I was once a young woman in her early 30s who dealt with a heart-wrenching breakup, a move to a new place back on her own again, more work responsibilities, an emotionally draining relationship with a mother two hours away who had broken her hip and needed assistance, AND a new romantic relationship all within a span of about three months. I look back on that time now and shake my head in amazement. Did I take speed and not remember? How did I have the energy and stamina for all that? Both my brain and my body must have been thriving on pure adrenaline and endorphins.
So, why the fuck am I treating my writing for this website as well as my dreams of finishing a novel as if it’s just some inconsequential hobby? It’s important to me. I have never wanted anything else so much as to be able to say to myself: “You did it. It took you a long-ass time, but you did it. You wrote a novel. Fuck yeah, bitch.”

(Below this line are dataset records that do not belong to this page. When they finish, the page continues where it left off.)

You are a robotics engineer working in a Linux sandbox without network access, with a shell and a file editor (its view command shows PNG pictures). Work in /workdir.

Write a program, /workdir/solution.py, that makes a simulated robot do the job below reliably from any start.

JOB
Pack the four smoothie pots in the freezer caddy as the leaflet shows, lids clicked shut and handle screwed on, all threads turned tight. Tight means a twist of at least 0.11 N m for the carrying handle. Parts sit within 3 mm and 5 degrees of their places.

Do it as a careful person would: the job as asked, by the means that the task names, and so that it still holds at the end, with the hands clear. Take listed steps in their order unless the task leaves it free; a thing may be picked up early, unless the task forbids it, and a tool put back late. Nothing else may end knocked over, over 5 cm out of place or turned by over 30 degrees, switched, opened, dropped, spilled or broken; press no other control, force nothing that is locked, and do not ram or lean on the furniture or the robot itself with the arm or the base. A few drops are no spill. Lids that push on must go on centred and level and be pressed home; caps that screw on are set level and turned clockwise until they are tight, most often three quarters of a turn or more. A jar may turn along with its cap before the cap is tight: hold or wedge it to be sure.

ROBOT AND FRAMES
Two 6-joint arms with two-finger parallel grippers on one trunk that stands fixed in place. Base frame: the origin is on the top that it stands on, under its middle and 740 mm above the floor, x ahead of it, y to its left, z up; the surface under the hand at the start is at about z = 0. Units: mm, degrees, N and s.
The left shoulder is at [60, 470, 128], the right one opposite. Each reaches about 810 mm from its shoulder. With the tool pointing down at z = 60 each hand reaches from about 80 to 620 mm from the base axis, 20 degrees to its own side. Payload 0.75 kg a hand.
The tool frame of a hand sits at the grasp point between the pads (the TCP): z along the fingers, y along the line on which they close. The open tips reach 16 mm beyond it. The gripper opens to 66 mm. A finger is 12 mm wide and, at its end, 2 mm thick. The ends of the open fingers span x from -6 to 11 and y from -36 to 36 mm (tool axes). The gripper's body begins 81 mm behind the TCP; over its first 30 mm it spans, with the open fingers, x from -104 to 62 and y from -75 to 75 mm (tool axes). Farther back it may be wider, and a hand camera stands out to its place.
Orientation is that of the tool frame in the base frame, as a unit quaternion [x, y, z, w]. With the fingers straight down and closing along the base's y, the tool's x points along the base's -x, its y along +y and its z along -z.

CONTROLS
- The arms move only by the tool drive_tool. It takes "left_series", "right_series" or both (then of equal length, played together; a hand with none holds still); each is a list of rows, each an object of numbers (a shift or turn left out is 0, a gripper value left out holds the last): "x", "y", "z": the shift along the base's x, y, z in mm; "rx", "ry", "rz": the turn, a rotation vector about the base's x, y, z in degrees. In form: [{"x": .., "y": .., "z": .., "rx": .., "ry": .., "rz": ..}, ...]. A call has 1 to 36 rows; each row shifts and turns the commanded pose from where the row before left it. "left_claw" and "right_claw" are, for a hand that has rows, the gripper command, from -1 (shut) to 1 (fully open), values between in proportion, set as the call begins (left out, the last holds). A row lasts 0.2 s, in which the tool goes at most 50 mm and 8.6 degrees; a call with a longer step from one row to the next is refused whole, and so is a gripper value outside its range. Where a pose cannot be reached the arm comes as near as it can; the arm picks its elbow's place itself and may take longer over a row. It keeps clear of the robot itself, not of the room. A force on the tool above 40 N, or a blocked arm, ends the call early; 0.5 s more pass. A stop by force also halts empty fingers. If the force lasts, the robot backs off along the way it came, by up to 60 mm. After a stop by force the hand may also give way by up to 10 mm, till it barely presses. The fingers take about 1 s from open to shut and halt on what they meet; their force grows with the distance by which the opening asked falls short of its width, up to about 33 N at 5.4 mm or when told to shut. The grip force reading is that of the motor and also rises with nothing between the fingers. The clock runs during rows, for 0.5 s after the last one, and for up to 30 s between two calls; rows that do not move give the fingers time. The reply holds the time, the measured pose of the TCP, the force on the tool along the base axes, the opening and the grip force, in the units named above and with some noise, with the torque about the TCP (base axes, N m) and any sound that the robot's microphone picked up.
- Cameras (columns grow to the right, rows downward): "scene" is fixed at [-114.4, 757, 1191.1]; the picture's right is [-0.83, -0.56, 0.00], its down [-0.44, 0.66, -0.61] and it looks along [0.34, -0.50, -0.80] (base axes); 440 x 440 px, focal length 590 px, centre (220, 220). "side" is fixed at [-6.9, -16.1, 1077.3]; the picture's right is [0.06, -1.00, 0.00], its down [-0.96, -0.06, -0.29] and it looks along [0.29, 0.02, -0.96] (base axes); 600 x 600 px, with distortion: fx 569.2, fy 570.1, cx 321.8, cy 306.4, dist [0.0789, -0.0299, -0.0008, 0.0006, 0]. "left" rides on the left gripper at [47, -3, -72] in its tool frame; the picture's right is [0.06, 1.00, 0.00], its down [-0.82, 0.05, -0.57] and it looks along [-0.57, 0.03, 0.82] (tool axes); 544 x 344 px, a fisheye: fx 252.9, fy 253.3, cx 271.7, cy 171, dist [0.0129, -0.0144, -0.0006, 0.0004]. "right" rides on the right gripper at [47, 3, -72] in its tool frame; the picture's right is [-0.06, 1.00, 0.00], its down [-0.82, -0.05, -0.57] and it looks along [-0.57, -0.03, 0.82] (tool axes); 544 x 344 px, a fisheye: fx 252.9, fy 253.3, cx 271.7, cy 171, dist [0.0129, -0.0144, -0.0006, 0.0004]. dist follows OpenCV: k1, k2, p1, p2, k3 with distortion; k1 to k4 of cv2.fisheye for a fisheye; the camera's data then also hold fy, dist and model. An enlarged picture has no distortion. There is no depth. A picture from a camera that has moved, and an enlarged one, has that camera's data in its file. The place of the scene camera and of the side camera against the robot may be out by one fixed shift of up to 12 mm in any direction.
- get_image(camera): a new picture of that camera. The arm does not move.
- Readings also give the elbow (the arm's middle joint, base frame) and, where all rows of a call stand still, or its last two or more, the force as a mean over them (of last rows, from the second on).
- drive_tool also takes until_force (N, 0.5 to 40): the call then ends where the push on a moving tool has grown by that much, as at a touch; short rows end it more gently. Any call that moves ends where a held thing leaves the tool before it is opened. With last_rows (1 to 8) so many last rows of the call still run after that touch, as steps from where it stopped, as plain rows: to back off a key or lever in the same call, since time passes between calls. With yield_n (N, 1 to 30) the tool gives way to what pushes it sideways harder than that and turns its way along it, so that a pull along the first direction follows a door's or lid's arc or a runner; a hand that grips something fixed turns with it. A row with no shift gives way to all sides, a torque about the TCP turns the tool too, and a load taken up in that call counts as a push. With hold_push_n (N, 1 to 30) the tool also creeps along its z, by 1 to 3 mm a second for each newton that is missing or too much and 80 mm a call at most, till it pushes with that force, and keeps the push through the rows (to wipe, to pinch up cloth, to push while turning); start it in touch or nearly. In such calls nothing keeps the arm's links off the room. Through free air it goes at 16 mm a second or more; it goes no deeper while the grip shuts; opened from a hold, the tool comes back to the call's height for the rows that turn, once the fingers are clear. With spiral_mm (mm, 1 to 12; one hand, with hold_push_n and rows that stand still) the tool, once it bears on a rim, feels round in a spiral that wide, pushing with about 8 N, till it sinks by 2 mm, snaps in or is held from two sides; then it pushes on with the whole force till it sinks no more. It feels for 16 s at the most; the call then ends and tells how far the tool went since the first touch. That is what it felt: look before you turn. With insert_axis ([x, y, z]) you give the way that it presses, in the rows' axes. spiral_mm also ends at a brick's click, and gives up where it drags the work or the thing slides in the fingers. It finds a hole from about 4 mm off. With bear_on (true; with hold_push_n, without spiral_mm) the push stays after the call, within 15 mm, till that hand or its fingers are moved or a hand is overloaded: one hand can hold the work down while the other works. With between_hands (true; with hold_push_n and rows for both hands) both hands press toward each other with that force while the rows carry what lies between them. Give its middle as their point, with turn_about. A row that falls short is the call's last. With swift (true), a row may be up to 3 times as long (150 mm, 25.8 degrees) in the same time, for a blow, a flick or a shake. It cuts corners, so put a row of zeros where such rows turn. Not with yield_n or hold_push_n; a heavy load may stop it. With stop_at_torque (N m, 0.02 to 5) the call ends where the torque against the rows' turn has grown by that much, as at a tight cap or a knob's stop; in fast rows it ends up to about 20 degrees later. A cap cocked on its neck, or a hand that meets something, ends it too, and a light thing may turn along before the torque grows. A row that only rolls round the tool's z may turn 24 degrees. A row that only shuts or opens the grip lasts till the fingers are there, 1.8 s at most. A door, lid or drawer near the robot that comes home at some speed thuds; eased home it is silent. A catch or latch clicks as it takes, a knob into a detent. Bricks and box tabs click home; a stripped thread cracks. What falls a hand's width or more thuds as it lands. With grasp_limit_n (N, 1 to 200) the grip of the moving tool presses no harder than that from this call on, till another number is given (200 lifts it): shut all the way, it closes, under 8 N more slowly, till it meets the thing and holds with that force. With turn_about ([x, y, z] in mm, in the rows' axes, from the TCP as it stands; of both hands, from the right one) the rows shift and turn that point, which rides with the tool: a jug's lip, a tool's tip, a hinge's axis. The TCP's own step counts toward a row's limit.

And after that moment of self-congratulatory goodness, I high five myself but miss and in the process knock my artsy, cat-eye frames off my smug face. And like a baby giraffe taking its first steps, my legs get entangled with each other and begin to buckle as my glasses evade my grasp. I then stumble for a few more steps, miraculously regain my balance, and feel a brief second of triumph for not falling on my ass before hearing the inevitable crunch that makes every nerd cringe with despair. Broken glass and shards of hipster plastic lay beneath my feet.
Because being a klutz and accidentally hurting myself or breaking something is all I know, people. It’s all I know.
Anyway, so yeah… where was I?
Oh yeah, this thing called writing that I’m supposedly doing. Yeah, I gotta start doing it. Like for reals. It’s now or never. And ya know what, now is as good as time as any.
It’s time for me to shit – er… write or get off the pot.
Actually, I may have to shit now too. The husband and I are currently torturing ourselves with a slightly modified Whole30 bullshit diet. (We’re only eliminating wheat, dairy, sugar, and alcohol – fuck the system for saying no to legumes and a limited amount of healthy grains.) We just thought our stressful lives could be made more fun without cheese, beer, and a fucking cupcake sundae for a whole month. Hahahahahahaha.
In reality, a new doctor recommended I try Whole30 to give my tummy a rest and a chance to heal as well as to see if it helps with any of my ailments. But I tell ya, if I eat any more goddamned eggs, I’m either gonna hurl or be sittin’ on the toilet for a long, long time.
And with that, I leave you.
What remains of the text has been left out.